Paolo Giordano - Il Giornale - 30 ottobre 2005
Enya, una voce per cantare la luna e gli elfi - Il ritorno con Amarantine
Andrea Spinelli - Il
Mattino - 30 ottobre 2005
Enya canta in gaelico
Tullio Giordana -
Libertà - 3 novembre 2005
Il ritorno della fatina new age «Canto in una lingua
nuova»
Bentornata Enya, lei non pubblicava un ciddì da
cinque anni. Perciò per Amarantine ha fatto le cose
in grande: c'è anche una canzone in giapponese.
«Ho sempre cantato in tante lingue, dal gaelico che
si parla nella mia Irlanda, fino allo spagnolo o al
latino. Stavolta la mia paroliera Roma Ryan è stata
ispirata da un sonetto del poeta giapponese Basho,
però quando ha tirato giù il testo in inglese, non
ci piaceva. Allora ecco che il titolo Wild violet è
diventato Sumiregusa, che in giapponese significa
appunto viola acceso».
In altri tre brani la lingua è ancora più
complicata. Anzi, è del tutto inventata.
«È il “Loxian”. Anche questo è frutto della fantasia
di Roma, è un linguaggio che ha creato lei.
All'inizio avrebbe dovuto chiamarsi “Errakan”, che
in gaelico indica più o meno la gente che viene
dalla Luna. Ma Loxian è più bello».
Sembra che stia parlando di musica indigeribile.
Però sessantacinque milioni di persone hanno
comprato i suoi ciddì e lei è tuttora uno degli
artisti più venduti del mondo. Ma di quale mondo:
pop, classico o new age?
«Lasciamo stare le catalogazioni, quelle fanno
comodo solo ai rivenditori per scegliere in quale
scaffale mettere i miei album. Io amo la musica,
l'ho sempre amata ma se devo scegliere direi che
sento più vicine le melodie classiche o tutt'al più
operistiche».
Però dicono che lei sia new age.
«È una definizione che si sono inventati in America.
Non sapevano in che casella mettermi allora ne hanno
coniata una nuova.

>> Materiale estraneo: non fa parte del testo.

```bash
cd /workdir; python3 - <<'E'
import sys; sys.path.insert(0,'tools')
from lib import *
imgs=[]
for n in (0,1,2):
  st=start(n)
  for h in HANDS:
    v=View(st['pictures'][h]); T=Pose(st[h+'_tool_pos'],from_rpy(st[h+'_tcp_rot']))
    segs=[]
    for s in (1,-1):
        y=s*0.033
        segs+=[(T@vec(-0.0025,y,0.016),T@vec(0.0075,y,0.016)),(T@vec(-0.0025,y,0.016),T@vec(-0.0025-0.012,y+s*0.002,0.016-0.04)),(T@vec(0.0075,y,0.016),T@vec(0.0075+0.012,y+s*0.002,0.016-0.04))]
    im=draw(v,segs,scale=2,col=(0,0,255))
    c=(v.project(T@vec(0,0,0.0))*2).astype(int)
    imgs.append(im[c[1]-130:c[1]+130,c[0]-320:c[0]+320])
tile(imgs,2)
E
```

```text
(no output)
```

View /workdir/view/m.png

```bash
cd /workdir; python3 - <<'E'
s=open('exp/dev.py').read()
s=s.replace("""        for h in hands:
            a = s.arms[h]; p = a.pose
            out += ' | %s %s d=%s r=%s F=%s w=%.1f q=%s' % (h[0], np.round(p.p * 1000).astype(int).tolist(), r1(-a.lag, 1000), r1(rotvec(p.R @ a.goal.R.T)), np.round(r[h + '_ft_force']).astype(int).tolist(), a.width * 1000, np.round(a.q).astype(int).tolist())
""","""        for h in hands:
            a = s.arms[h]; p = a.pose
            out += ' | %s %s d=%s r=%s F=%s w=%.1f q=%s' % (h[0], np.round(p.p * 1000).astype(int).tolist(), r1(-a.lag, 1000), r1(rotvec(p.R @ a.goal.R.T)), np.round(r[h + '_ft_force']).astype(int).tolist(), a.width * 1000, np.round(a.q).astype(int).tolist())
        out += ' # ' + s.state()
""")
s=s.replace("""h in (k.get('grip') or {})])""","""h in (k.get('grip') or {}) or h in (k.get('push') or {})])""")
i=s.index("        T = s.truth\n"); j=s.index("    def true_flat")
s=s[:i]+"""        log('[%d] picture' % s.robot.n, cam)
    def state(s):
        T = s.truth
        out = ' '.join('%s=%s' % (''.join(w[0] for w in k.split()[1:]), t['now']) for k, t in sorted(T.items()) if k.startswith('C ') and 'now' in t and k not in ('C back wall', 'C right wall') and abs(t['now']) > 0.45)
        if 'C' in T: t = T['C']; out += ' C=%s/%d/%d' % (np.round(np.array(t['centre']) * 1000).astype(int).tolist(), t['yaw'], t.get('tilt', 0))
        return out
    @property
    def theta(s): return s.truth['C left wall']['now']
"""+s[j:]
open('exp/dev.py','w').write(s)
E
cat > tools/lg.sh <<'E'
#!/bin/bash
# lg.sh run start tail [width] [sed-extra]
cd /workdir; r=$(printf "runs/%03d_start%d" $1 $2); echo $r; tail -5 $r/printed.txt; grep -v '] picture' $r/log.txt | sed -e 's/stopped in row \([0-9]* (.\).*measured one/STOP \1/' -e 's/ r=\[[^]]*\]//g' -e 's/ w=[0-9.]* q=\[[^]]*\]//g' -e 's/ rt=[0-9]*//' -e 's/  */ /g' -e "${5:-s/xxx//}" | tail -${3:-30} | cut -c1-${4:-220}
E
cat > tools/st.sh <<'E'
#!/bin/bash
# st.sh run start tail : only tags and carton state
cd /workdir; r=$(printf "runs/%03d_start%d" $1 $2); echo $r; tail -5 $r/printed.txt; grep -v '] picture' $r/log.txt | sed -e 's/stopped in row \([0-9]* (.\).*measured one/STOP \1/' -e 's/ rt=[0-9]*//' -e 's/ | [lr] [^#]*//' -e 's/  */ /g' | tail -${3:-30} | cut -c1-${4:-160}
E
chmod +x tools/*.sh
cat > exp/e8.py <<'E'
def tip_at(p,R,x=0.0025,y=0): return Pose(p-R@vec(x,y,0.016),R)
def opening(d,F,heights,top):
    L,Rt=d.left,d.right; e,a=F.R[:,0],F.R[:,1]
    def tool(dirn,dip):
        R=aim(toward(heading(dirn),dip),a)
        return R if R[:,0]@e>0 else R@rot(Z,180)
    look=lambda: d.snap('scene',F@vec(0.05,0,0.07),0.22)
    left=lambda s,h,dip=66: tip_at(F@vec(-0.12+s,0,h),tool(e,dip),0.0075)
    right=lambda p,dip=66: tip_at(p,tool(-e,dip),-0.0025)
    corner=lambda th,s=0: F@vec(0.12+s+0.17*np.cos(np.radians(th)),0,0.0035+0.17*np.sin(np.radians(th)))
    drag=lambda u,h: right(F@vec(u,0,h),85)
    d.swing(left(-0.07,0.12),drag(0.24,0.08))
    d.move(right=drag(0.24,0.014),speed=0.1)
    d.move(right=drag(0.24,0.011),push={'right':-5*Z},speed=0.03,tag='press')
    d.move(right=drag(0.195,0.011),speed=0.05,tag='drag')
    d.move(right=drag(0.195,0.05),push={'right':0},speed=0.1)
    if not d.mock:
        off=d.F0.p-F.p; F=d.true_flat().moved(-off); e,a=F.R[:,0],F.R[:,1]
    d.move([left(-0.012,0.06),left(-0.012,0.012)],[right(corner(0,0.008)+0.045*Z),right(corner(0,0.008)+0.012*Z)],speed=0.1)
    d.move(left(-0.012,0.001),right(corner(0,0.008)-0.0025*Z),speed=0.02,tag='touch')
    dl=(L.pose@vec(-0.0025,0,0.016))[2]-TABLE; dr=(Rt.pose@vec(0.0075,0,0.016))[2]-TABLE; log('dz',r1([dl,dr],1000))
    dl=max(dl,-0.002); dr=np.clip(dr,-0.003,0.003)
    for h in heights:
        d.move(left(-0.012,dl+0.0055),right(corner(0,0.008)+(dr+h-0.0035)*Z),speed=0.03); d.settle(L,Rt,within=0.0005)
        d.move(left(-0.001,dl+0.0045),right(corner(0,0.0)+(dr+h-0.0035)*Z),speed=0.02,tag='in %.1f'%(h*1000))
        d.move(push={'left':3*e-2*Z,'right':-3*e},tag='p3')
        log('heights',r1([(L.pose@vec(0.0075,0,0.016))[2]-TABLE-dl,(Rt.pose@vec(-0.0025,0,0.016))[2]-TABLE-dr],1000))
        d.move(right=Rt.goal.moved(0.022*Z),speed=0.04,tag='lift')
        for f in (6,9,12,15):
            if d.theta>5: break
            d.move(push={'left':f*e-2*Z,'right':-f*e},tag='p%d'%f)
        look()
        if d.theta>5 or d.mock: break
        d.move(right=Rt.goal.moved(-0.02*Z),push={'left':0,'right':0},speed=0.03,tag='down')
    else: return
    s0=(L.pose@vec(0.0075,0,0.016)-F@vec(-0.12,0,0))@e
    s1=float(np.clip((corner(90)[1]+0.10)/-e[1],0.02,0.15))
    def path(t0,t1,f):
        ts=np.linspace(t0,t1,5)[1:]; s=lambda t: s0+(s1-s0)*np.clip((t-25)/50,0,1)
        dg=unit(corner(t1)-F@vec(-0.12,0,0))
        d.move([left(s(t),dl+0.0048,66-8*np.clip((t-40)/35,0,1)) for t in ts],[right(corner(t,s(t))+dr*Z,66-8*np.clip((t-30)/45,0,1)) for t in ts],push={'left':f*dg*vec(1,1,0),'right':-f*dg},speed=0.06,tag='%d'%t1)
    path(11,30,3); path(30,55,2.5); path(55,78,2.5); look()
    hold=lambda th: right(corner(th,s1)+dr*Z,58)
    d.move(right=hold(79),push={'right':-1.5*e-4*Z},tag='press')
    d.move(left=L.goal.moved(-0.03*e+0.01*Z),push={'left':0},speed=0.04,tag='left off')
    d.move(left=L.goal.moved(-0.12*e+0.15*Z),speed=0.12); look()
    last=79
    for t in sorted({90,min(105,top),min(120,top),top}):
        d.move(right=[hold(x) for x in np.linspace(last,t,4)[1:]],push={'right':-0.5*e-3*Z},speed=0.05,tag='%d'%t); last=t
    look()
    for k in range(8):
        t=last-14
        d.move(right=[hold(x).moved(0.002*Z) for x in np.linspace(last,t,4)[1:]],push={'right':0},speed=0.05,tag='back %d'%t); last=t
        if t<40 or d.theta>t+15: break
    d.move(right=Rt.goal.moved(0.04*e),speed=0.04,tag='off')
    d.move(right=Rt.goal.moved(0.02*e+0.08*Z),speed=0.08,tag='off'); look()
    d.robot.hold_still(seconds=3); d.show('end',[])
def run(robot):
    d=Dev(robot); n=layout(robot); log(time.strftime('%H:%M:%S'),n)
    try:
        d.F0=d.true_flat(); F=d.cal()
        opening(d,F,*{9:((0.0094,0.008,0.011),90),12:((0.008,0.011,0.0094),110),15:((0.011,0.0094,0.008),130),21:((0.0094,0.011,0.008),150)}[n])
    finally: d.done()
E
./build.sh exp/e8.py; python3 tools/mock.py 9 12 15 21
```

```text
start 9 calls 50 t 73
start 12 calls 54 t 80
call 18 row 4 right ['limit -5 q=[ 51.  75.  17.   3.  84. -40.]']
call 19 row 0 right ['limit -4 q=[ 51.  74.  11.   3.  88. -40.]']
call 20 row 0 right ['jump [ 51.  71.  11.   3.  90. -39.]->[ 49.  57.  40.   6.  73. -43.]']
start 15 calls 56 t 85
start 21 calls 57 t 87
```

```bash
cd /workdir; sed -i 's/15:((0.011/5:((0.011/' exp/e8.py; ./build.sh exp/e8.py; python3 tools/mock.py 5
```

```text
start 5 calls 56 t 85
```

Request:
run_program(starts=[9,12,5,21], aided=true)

Ma nessun artista new age ha
venduto tredici milioni di copie di un solo disco
come ho fatto io».
D'accordo, Enya è una cantante senza volto, se l'è
spento, cancellato dagli schermi commerciali.
Difficile trovarla spiattellata su qualche manifesto
al muro oppure diluita in migliaia di spot. Ma la
voce. Basta la voce. Apollinaire scrisse: «Egli li
spinse. Essi volarono». Enya sarebbe il suono di
quel volo, la sua voce è senza forza di gravità e
per fermarsi dentro le canzoni ha bisogno dell'àncora
tecnologica, di arrangiamenti sofisticati, sognanti,
fluidi. Ecco Amarantine. L'altra sera, quando lei ha
presentato questo nuovo ciddì nel castello
seicentesco di Vaux - Levicomte, a cento chilometri
da Parigi, parlottava con gli amici timida come una
lavandaia al dì di festa non fosse per quell'abito
rosso e il pendente che precipitava sulla scollatura
della schiena fino ai glutei. E ora qui, in una
saletta del lussuoso Plaza Athénée, schierata di
fianco a Roma Ryan e al produttore Nicky Ryan,
spiega come si fa a essere (nel 2001) l'artista più
venduta del mondo e (sempre) una delle più
riservate, sbrigliata da ogni legaccio di gossip e
persino dall'obbligo di scendere sulla terra per
andare sul palco a suonare dal vivo.
Enya, lei non ha quasi mai cantato in pubblico.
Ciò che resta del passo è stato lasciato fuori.